Inverness is one of several villages surrounding Tomales Bay, found along the San Andreas Fault line in Northern California. It’s considered part of the West Marin and Point Reyes National Seashore communities, and is the last settlement before entering the wildlands of the national seashore area. A summer destination from the start, Inverness is an old-timey town with surviving traditions of eras bygone.
The lasting charm and nostalgia of Inverness may have something to do with the fact that a high percentage of homes remain with their original families. It was a magnet for the Bay area’s comfortable set from the start, later attracting a fair share of artists and academicians. Inverness is a community of charming cottages and lovely gardens set against an incredible natural backdrop. Explore the town from top to bottom, starting with the quaint downtown area of a general store, post office, gift shop and more. Relish the traditions that have endured the test of time, such as swimming at Shell Beach, picnicking under the canopy of trees and having sailing races in the summer.
Visitors will find a concentration of recreational boating around the public marina, private piers and Inverness Yacht Club. Participate in a foot race on the fourth of July, or join the garden club’s Primrose Tea in early spring. Check out the Jack Mason Museum in the Inverness Library to peruse the archives and learn more about the town. Take a hike through the surrounding woods, or camp out on the beach. The setting may seem familiar for those who’ve watched John Carpenter films The Fog or Village of the Damned; parts of both films were shot in and around the town. Visit the Point Reyes National Seashore, a 72,000-acre land mass of wild beaches, estuaries and ranchland. The protected peninsula is rich in wildlife and attractions including the Point Reyes Lighthouse and the Point Reyes Lifeboat Station.
The Point Reyes National Seashore is almost on Inverness’ doorstep, all the more reason to consider it as a day trip destination. The preserve has a lot to explore, including several Native American sites, a recreated village, marine protected areas and even National Historic Landmarks. Discover the towns around the Tomales Bay, and see how each location maintains its unique heritage Start with the tiny town of Olema, and make your way to Point Reyes Station, which serves as the gateway to the national seashore and its visitor center. See parts of the San Andreas Fault, which forms the tectonic boundary between the Pacific Plate and the North American Plate, at the Point Reyes National Seashore or the Tomales Bay State Park. The Tomales Bay State Park is less than four miles from town. The state park is divided into an east and west by the bay, but both are family friendly and incredibly scenic.

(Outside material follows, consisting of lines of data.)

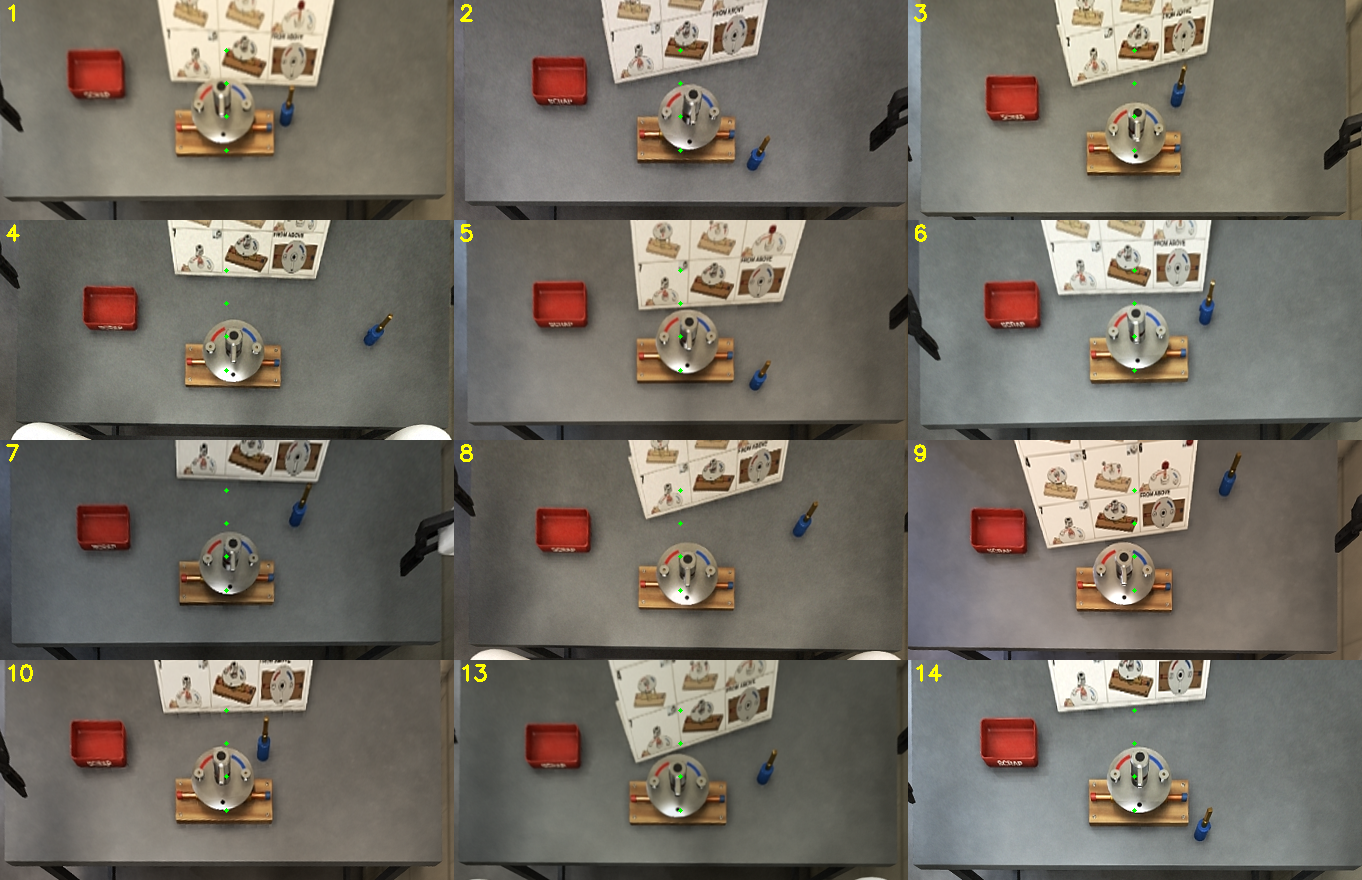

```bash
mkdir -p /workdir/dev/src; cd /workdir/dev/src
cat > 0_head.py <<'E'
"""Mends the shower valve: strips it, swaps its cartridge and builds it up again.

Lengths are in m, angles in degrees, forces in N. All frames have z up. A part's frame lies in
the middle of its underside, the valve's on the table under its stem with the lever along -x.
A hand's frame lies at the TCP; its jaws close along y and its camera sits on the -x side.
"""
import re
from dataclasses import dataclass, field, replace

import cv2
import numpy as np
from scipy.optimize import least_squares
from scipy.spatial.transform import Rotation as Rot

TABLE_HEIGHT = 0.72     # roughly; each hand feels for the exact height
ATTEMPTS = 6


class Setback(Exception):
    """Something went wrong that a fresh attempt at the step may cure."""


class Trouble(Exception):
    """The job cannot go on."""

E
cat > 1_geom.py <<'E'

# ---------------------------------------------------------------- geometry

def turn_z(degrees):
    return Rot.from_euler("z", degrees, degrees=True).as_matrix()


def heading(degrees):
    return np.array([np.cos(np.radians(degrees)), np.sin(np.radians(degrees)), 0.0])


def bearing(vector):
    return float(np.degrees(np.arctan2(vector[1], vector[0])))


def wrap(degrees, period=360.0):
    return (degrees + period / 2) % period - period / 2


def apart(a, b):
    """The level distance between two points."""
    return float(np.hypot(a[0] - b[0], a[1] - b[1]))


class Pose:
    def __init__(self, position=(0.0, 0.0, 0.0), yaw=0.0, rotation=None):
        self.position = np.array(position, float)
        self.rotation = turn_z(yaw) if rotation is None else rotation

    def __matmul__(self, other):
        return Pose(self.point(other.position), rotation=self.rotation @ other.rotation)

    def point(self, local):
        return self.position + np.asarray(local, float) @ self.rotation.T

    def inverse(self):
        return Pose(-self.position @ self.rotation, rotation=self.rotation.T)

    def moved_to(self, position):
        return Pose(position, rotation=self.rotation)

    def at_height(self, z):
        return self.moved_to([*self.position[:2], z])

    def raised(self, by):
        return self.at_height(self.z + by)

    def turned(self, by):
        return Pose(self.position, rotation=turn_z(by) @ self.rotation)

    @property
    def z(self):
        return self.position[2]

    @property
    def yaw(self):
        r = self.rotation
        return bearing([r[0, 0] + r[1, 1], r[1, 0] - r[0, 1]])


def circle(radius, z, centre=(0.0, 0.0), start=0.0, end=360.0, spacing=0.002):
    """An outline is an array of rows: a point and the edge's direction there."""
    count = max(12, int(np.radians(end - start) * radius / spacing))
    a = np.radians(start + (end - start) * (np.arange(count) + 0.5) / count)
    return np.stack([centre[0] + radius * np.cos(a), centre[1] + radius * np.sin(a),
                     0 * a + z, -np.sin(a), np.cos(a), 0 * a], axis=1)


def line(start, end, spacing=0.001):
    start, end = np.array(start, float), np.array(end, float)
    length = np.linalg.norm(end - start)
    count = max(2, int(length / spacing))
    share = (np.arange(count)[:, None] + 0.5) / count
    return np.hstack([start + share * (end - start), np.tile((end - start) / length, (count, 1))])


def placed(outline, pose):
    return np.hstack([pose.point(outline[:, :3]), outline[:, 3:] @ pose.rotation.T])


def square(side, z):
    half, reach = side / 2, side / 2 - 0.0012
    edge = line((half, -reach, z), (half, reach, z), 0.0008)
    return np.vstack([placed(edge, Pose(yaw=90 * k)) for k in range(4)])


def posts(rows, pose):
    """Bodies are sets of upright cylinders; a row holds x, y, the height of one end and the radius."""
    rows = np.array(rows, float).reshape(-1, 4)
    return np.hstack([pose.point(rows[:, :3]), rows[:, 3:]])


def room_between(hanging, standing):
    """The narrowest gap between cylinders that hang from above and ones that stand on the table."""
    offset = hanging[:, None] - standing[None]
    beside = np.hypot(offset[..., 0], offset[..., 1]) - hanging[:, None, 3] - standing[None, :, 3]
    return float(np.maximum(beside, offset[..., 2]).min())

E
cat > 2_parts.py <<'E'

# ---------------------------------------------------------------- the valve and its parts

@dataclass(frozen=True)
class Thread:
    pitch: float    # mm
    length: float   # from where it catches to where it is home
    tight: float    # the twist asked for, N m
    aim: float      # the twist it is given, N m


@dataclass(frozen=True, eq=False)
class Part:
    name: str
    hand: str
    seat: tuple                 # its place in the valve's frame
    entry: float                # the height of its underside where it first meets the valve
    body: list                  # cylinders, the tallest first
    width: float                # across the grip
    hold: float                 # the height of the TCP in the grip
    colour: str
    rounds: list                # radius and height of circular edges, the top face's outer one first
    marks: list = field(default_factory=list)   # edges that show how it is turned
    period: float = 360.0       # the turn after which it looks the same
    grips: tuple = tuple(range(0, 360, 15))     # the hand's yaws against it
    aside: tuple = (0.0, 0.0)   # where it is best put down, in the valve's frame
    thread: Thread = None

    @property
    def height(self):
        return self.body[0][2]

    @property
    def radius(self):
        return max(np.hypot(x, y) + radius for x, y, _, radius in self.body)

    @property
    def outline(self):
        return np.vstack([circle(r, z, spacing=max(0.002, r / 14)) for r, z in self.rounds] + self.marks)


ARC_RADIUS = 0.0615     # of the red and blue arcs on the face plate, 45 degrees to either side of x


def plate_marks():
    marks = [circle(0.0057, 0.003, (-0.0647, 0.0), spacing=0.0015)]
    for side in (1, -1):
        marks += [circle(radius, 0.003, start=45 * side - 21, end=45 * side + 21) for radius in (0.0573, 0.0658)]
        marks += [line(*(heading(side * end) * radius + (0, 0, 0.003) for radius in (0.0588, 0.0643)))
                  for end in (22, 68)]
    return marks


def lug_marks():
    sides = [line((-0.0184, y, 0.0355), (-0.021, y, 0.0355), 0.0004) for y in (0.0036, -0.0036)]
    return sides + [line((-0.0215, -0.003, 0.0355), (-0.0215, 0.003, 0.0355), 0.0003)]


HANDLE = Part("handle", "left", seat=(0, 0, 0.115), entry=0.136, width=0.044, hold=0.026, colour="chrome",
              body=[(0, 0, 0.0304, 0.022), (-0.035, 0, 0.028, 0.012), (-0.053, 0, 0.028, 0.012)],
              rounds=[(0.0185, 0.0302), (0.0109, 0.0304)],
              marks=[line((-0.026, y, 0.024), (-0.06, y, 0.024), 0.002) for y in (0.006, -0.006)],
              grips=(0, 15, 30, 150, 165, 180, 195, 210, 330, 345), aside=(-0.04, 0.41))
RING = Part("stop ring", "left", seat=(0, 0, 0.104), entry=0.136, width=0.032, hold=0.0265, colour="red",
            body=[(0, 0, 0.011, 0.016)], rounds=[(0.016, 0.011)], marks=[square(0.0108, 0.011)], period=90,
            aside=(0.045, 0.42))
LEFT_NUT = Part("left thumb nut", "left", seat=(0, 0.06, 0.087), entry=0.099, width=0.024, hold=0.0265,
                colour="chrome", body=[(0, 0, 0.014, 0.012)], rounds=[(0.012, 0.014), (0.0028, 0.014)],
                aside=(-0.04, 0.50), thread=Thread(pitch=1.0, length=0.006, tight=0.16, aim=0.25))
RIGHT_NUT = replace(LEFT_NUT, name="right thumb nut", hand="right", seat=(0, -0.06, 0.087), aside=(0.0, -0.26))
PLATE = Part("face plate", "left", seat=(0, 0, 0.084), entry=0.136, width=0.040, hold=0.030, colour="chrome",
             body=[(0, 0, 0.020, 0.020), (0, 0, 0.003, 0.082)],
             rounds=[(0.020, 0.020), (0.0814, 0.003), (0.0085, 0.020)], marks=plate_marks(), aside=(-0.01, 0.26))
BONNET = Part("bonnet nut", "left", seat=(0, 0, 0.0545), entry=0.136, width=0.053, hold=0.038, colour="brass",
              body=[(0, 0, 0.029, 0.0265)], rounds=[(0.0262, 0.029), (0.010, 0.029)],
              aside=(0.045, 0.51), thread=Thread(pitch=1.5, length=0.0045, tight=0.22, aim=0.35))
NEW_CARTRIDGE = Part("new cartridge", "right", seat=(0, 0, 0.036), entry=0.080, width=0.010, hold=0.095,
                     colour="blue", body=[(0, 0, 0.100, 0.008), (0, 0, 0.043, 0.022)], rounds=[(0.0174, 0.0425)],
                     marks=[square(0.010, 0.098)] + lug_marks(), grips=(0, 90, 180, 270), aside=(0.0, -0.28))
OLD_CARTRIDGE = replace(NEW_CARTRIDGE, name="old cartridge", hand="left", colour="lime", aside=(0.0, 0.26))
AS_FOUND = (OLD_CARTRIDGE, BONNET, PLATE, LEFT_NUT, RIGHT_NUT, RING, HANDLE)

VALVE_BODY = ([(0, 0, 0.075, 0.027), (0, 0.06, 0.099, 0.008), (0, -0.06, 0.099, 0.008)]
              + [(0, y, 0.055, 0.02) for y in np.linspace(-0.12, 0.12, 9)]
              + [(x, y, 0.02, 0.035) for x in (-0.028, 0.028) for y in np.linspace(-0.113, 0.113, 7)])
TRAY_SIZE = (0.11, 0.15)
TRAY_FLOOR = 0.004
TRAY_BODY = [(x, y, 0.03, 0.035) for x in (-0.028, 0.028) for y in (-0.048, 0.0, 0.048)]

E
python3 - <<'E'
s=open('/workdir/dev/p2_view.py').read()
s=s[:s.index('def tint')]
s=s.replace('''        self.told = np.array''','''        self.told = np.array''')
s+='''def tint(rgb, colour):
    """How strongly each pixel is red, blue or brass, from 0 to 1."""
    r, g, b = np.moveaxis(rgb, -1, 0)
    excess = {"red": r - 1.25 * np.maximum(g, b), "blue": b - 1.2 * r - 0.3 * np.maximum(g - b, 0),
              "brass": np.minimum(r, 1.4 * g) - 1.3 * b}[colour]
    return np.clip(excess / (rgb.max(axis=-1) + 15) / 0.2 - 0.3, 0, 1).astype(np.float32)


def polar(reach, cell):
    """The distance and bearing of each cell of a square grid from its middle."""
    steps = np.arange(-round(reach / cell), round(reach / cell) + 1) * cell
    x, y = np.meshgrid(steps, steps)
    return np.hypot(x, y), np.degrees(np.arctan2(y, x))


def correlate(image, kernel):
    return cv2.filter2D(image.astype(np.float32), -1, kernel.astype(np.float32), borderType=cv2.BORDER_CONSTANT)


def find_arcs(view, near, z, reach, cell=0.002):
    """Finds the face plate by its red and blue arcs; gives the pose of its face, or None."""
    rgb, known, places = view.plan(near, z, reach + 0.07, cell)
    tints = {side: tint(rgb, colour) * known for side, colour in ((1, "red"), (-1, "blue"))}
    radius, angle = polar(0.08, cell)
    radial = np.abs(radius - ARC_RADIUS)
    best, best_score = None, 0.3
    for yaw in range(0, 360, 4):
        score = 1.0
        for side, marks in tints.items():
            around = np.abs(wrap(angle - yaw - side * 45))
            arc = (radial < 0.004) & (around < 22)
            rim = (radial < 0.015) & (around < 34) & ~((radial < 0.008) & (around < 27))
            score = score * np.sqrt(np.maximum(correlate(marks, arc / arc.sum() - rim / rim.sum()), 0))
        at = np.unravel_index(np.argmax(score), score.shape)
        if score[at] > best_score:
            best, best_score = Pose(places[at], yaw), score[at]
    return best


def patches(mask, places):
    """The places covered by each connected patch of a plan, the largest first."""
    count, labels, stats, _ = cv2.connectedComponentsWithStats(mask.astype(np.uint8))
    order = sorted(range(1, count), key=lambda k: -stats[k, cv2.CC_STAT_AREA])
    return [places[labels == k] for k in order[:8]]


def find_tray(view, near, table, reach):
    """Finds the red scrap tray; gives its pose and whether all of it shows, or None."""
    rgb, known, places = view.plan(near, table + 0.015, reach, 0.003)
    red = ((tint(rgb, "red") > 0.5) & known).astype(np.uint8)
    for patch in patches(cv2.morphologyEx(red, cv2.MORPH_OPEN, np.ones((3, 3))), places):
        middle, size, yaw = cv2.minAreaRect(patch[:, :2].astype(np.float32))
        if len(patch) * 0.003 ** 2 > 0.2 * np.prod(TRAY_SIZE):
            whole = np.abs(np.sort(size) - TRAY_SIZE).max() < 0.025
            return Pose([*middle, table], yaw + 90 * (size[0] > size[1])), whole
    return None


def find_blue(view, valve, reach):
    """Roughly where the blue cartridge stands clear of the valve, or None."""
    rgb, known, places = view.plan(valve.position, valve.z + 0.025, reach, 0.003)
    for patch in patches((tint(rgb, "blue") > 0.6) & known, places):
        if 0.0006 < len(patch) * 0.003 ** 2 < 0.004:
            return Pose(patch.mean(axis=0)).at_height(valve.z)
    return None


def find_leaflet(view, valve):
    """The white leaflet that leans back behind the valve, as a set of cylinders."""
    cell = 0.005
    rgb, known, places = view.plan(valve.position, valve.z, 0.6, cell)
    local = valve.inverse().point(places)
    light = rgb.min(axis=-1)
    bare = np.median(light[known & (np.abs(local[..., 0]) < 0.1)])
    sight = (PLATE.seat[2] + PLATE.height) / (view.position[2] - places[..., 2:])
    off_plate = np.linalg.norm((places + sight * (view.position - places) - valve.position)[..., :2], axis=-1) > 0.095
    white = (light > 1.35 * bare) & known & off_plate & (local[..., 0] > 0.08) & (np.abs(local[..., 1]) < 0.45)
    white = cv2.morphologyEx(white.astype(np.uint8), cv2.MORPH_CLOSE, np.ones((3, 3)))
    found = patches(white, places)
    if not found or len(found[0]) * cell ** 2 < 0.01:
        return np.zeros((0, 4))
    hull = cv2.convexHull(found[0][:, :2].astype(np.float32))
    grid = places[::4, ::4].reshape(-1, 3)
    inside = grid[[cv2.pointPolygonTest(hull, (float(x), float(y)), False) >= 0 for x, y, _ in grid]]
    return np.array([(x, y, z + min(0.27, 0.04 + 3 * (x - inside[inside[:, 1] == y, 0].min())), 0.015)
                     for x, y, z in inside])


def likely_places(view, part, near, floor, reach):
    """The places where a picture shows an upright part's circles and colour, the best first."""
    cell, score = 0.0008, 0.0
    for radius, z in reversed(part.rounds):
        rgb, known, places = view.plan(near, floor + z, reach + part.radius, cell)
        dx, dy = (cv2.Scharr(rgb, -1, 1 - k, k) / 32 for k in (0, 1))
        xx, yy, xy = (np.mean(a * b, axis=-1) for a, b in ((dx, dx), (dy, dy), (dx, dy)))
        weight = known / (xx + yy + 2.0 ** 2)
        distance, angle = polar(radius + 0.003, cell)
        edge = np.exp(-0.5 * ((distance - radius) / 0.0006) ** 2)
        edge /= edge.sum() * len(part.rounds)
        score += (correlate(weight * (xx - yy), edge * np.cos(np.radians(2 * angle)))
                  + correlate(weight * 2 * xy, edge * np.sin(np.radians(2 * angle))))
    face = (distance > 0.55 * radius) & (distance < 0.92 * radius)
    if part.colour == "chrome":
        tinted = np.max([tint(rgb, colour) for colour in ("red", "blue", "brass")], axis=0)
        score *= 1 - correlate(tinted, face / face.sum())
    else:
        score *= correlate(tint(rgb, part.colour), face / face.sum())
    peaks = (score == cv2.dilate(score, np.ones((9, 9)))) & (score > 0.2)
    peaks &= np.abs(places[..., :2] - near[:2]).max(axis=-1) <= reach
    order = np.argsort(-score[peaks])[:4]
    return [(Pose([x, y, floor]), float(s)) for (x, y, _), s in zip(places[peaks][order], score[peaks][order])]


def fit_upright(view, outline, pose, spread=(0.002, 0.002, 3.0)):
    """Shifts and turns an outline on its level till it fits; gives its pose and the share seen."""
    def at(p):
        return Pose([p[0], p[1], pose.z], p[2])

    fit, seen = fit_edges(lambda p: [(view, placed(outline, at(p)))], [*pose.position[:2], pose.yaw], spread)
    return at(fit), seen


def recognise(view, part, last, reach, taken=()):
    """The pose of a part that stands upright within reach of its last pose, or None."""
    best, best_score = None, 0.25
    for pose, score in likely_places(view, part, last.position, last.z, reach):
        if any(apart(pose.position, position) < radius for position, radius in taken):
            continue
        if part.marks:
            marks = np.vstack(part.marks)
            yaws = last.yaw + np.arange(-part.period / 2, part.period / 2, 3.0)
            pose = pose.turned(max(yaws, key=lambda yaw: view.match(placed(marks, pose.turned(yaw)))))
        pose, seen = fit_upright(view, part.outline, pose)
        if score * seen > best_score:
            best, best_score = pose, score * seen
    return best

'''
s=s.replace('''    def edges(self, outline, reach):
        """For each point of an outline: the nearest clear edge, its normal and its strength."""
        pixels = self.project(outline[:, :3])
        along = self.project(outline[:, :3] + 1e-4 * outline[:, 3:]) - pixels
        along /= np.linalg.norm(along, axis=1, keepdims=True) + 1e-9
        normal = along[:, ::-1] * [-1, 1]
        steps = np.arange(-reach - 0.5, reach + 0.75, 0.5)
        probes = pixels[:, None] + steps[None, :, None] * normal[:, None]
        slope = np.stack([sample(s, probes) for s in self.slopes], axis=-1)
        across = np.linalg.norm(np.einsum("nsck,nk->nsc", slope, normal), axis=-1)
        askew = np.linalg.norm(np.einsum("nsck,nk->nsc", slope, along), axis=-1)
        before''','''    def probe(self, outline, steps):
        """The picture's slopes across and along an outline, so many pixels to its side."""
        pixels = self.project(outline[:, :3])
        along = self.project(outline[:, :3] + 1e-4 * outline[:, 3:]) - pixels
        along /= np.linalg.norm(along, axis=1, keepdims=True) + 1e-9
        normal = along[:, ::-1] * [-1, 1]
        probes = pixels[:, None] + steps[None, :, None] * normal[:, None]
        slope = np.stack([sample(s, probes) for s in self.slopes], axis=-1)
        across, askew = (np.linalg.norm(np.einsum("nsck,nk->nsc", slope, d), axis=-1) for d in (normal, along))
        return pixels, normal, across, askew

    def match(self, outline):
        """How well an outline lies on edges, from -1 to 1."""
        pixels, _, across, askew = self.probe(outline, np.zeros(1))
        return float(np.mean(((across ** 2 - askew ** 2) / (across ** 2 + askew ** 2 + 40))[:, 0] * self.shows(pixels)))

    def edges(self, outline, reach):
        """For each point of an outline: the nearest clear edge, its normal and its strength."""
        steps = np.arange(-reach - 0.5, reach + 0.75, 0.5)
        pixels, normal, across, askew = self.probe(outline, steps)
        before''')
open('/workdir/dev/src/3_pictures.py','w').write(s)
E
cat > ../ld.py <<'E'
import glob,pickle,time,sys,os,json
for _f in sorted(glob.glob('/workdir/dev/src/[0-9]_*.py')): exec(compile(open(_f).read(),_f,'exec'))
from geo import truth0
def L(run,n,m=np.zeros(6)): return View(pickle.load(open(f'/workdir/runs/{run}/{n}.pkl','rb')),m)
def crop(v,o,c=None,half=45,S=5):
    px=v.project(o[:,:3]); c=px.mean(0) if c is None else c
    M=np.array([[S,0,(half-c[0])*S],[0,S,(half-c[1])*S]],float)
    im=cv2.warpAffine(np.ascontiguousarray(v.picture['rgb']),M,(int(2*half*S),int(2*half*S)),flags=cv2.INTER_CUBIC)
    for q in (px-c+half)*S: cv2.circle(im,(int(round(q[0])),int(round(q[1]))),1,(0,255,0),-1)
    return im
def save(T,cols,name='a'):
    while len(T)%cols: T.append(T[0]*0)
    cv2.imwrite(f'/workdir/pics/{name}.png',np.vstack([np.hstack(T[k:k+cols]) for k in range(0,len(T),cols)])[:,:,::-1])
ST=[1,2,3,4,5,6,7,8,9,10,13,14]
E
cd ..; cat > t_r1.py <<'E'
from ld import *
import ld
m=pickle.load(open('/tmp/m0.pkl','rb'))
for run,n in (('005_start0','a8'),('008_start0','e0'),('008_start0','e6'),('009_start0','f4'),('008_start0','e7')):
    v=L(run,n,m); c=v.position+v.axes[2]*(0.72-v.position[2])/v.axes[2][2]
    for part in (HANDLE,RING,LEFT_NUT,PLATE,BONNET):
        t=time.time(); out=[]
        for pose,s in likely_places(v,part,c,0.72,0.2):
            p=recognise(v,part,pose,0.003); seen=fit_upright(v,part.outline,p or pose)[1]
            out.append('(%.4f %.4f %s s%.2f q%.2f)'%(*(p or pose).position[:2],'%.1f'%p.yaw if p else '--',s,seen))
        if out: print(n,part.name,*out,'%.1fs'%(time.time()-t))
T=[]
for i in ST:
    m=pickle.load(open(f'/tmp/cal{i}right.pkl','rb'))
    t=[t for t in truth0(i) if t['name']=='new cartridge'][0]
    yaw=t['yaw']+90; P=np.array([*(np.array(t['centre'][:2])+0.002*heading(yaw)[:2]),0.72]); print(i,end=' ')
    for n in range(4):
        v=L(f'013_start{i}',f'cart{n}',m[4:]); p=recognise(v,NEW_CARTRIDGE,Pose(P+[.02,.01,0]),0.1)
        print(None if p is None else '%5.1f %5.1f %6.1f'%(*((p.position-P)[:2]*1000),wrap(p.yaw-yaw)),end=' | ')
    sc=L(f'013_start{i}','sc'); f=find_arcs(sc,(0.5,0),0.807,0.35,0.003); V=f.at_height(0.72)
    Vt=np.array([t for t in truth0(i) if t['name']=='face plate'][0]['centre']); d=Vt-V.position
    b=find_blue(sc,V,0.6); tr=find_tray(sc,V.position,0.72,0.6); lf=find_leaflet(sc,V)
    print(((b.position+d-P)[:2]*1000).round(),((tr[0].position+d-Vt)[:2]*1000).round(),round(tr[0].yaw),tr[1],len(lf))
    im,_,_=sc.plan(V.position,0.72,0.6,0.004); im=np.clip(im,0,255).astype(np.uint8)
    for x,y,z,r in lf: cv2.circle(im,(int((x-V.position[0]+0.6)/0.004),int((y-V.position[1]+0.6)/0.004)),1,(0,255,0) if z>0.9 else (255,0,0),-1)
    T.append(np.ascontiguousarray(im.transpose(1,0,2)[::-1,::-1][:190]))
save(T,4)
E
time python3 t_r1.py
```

The San Francisco Bay area is rife with day trip opportunities. Without leaving Marin County, visitors can check out San Rafael, “the city with a mission.” This city, founded as part of California’s mission chain, has blossomed into a star in musical and literary references. Travel a bit further south to get to San Francisco. Only about 47 miles from Inverness, a wealth of sights and attractions are at your fingertips. Also nearby are the cities of Novato, 24 miles; Santa Rosa, 41 miles; and Mill Valley, 37 miles away. The Inverness area is also located around an hour from Napa/Sonoma wine country.
Comfort and hospitality await at your Inverness accommodations. Settle in for a pampered weekend stay at a local bed and breakfast, or bunker down for a cabin stay. Rent a cabin for you and your loved one, or a private room for a solo stay. Hotels or motels can be a good fit too, for those looking for standardized options or amenities.
A trip to the bay or the area parks is just minutes away for visitors to Inverness. Most visitors tour the area by private automobile. Some choose to drive their own vehicles into town, while others take shuttle or charter buses to nearby points of attractions. Public transportation via the West Marin Stagecoach connects Inverness to Point Reyes Station, San Anselmo and San Rafael on Route 68. The Stagecoach also provides access to many area trails. Within greater Marin County, Golden Gate Transit offers public transportation. The operation provides regional fixed-route bus service in Marin and Sonoma counties, as well as San Francisco. The Golden Gate Ferry is another way to get from central Marin County to San Francisco.